特にカイにはキツイ態度を取っていた彼女を傍から見て、怖がっていたのは事実。


自殺を図ったと聞いて――心から案じているのも事実だ。


当初の思惑通りか、バートの思いを引き継ぐようにドゥエロは自ら重い口を開く。


「――今は浅慮な行動を取るべきではないと、分かっている。
分かっているが……

……今彼女を放置すべきではないと、考える自分もいる。

君と同じく、自分の中に別の自分がいる感覚を今感じている」


 ドゥエロ自身戸惑っているのが、ありありとバートには感じられた。

悩みを抱える自分に困惑し、持て余しているようだ。


完璧超人のように感じていたドゥエロの、意外な面――
 

彼もまた一人の人間なのだと、思わされる。

不思議だが――ドゥエロの欠点が見えて、より一層親しみが持てた。

思い悩む彼の姿を立派だとすら感じ、胸の中が熱く震える。


助けてあげたい――


脳が芯から燃える感覚に打ち震え、バートは懸命に知恵を絞る。

ドゥエロの悩みはごく単純。

バーネットを助けに行きたいが、現状を顧みて身動きが取れない。

恐らく歯止めをかけているのはこの重い現実と――カイに自分だろう。

情に任せて行動し、事態を悪化させたくない。

カイや自分の決意、頑張りを無駄にしたくない。

自分の素直な心を殺してまで、ドゥエロは複雑な男女問題を懸命に見つめているのだ。


なら――自分に出来る事は、一つ。


バートは立ち上がり、ドゥエロの手を力強く握る。


「助けに行こう、ドゥエロ君。

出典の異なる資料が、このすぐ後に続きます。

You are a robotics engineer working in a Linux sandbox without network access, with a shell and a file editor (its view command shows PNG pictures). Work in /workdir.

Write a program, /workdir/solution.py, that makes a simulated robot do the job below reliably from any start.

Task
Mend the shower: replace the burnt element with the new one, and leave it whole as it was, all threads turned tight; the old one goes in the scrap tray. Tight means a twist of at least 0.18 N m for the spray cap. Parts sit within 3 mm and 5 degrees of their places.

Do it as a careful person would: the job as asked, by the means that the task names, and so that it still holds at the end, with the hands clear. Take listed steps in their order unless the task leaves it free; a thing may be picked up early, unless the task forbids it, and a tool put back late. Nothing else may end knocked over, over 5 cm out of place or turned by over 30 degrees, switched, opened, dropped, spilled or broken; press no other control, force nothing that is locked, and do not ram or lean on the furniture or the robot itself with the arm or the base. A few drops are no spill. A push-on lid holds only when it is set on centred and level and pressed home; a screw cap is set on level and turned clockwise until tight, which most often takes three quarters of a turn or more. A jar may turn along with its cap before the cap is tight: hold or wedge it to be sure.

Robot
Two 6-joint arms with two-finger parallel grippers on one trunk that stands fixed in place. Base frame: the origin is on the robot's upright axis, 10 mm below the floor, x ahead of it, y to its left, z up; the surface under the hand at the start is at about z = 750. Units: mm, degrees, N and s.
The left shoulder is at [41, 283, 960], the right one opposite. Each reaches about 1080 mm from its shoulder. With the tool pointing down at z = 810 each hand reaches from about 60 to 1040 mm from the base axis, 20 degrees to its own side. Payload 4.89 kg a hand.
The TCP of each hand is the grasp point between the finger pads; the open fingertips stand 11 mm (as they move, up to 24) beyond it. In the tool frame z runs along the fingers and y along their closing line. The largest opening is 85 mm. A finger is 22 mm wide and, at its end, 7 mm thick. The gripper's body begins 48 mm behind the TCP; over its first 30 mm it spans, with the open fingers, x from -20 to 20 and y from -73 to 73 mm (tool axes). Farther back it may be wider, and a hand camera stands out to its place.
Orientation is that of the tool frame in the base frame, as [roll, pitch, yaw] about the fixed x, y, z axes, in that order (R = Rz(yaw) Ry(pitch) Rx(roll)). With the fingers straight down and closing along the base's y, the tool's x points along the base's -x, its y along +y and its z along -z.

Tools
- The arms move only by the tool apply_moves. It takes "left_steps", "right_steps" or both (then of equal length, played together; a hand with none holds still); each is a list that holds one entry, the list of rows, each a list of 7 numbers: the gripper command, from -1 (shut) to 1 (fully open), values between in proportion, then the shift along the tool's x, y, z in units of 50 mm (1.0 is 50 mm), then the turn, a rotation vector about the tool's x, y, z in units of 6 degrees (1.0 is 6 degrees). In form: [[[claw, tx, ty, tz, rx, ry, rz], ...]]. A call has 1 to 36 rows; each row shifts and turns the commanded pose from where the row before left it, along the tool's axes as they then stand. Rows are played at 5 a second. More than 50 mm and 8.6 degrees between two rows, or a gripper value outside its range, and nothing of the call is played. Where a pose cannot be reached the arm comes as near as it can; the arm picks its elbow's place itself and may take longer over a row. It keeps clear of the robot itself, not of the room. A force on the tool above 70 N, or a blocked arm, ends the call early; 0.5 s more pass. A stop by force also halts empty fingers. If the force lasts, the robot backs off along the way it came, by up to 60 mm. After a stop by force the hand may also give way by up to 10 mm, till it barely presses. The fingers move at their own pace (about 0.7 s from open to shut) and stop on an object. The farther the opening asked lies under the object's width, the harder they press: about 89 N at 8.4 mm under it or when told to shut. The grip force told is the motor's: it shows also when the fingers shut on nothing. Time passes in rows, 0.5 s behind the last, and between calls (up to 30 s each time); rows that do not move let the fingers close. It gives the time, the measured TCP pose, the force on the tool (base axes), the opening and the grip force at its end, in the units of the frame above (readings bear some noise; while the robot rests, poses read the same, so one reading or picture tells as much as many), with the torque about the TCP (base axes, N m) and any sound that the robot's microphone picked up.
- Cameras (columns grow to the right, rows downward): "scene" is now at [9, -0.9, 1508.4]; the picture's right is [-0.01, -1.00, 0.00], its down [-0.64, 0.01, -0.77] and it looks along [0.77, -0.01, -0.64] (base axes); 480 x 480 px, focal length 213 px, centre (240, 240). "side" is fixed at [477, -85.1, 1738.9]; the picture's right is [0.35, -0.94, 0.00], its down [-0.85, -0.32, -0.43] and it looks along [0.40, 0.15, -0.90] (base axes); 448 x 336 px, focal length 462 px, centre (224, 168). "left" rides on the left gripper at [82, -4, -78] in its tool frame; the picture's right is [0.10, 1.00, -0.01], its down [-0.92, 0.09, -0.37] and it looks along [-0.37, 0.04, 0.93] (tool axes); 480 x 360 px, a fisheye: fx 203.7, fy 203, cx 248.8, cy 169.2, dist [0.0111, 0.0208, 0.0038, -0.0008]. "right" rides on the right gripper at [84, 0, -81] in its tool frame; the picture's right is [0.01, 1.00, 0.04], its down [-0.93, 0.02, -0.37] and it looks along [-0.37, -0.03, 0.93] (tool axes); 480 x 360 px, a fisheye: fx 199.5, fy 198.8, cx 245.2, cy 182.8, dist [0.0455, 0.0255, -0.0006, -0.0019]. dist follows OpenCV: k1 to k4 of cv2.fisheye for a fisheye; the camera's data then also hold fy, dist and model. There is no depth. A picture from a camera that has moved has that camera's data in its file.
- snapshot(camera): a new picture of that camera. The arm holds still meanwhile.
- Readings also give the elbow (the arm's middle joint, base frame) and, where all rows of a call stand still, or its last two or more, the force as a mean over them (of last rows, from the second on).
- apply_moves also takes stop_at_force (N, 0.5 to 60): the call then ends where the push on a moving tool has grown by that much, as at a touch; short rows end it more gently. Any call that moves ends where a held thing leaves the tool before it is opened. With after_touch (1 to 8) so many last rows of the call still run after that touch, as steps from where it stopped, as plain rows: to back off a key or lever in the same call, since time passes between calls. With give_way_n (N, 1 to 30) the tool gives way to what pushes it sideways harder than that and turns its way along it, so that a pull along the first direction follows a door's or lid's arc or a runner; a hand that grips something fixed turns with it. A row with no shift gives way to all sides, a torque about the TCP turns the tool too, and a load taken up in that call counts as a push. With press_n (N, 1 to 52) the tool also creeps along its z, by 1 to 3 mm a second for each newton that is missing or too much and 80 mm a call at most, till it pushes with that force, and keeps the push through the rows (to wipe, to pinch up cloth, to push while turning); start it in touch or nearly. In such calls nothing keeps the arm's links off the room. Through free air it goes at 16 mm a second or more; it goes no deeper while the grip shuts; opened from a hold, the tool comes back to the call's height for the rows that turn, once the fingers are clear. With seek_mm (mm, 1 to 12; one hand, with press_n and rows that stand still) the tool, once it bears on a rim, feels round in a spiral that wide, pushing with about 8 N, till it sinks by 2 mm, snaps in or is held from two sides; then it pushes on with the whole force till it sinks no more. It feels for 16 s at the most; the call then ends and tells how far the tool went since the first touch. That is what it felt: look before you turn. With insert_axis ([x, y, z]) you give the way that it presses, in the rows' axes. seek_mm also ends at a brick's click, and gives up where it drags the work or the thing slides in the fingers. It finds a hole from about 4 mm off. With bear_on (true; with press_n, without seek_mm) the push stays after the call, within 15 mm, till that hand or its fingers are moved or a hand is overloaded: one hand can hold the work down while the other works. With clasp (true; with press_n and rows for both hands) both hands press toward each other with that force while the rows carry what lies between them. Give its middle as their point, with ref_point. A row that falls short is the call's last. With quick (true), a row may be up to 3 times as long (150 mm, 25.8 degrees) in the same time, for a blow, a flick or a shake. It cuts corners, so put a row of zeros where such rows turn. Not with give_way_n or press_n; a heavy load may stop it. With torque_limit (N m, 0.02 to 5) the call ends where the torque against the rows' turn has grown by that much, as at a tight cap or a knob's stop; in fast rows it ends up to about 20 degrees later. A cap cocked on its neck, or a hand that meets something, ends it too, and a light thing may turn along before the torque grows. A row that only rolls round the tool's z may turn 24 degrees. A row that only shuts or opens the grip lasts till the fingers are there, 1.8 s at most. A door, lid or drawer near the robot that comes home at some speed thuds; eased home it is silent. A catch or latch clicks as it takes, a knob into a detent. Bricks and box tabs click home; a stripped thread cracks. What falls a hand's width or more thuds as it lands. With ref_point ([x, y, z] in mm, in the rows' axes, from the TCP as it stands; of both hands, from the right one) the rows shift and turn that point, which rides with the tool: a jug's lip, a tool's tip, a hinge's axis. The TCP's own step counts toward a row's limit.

――彼女を!」

「――っ、しかし、今は」

「動くべきじゃない、そう言いたいんだろう?
でも、このままジッとしてて彼女がまた自殺を図ったら大変じゃないか。

僕達でちゃんと保護しないと!」


 ドゥエロが動けないのなら――自分が動けば良い。


自分が促し、無理やりでもドゥエロの望むべき道へ背中を押す。

その道の先に破局が待ち構えているなら、甘んじて受けよう。


責任は全て、自分が取る。


どうせ今まで散々みっともない格好を晒してきた。

汚点の一つや二つ、増えたところで何も変わらない。

ドゥエロは目を見張ったまま――


「我々が許可なく医務室へ向かえば、脱獄行為だ。
彼女達の怒りを、更に買うぞ。
今度こそ処刑をされるかもしれない」

「僕、逃げるのは得意なんだ。コツを教えるよ。
バーネットを連れて三人で逃げればいい。

――カイだって誘拐の罪を科せられてるんだ。

僕達に同じ罪が増えても、あんまり変わらないよ。
それ見たことか、って思われるだけさ」

「……」


 新しい発見――エリートが呆然としている。

自分が彼を驚かせているのだと思うと、愉快痛快だった。

今この場で大声で笑い出したくなる。



「ふ……ふふ……」

「フフ……」

「あは…あはは……あ、はははははは!」

「はははははは!!」


 我慢出来たのは、ほんの数秒。

どちらともかく笑みが零れ、心の底から笑い声が次から次へと生み出された。

腹が捩れ、痙攣しても、笑いが止まる事はない。


――悩みも何もかもが馬鹿馬鹿しくなるほど、二人は爆笑した。


涙すら、零して……


「ふふふ……死なば諸共、か――

付き合ってくれるか、バート」

「当たり前だよ。僕たちは友達じゃないか!」


 互いに肩を叩き合う。


ドゥエロは初めて――悩みを分かち合う喜びを知った。